Defendants statement of non-opposition, which is expressly conditioned on "the understand that Plaintiff is abandoning any federal claims that he may have asserted and is limiting his lawsuit to state law claims upon remand"*fn3 , is not sufficient to waive removal rights, or divest federal jurisdiction and confer state court jurisdiction. Nowhere in the record does it appear that Plaintiff has effectively waived and abandoned federal claims. See Grubb v. Donegal Mut. Ins. Co., 935 F.2d 57, 59 (a waiver must be "clear and unequivocal".)

It remains that original federal question jurisdiction exists under the Complaint. Plaintiff is not entitled to remand unless and until original federal question jurisdiction no longer exists, Johnson v. Circuit City Stores, Inc., 71 F.Supp.2d 1026, 1028-29 (N.D. Cal. 1999), e.g., through amendment or dismissal.

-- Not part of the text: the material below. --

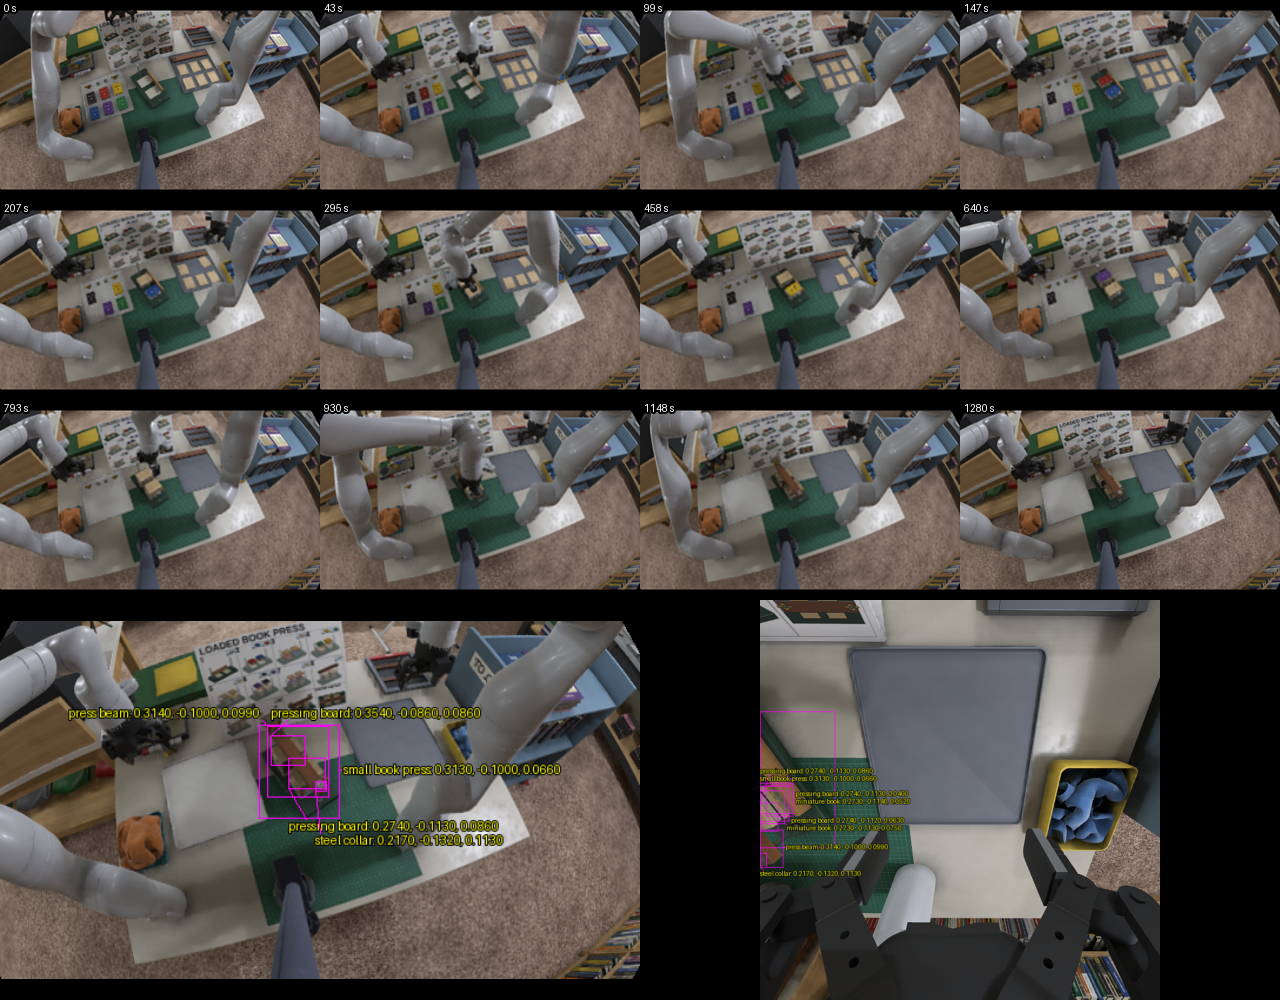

Plaintiff's request for Rule 11(b) sanctions is not supported by facts establishing removal was objectively unreasonable for the reasons stated above, such that sanctions are not appropriate. Warthman, 549 F.3d at 1059.

Accordingly, IT IS HEREBY ORDERED that:

1. The Court adopts the findings and recommendations filed October 23, 2012 in full,

2. Plaintiff's motion for remand (ECF No. 5) is DENIED without prejudice, and

3. Plaintiff motion for sanction (ECF No. 8) is DENIED.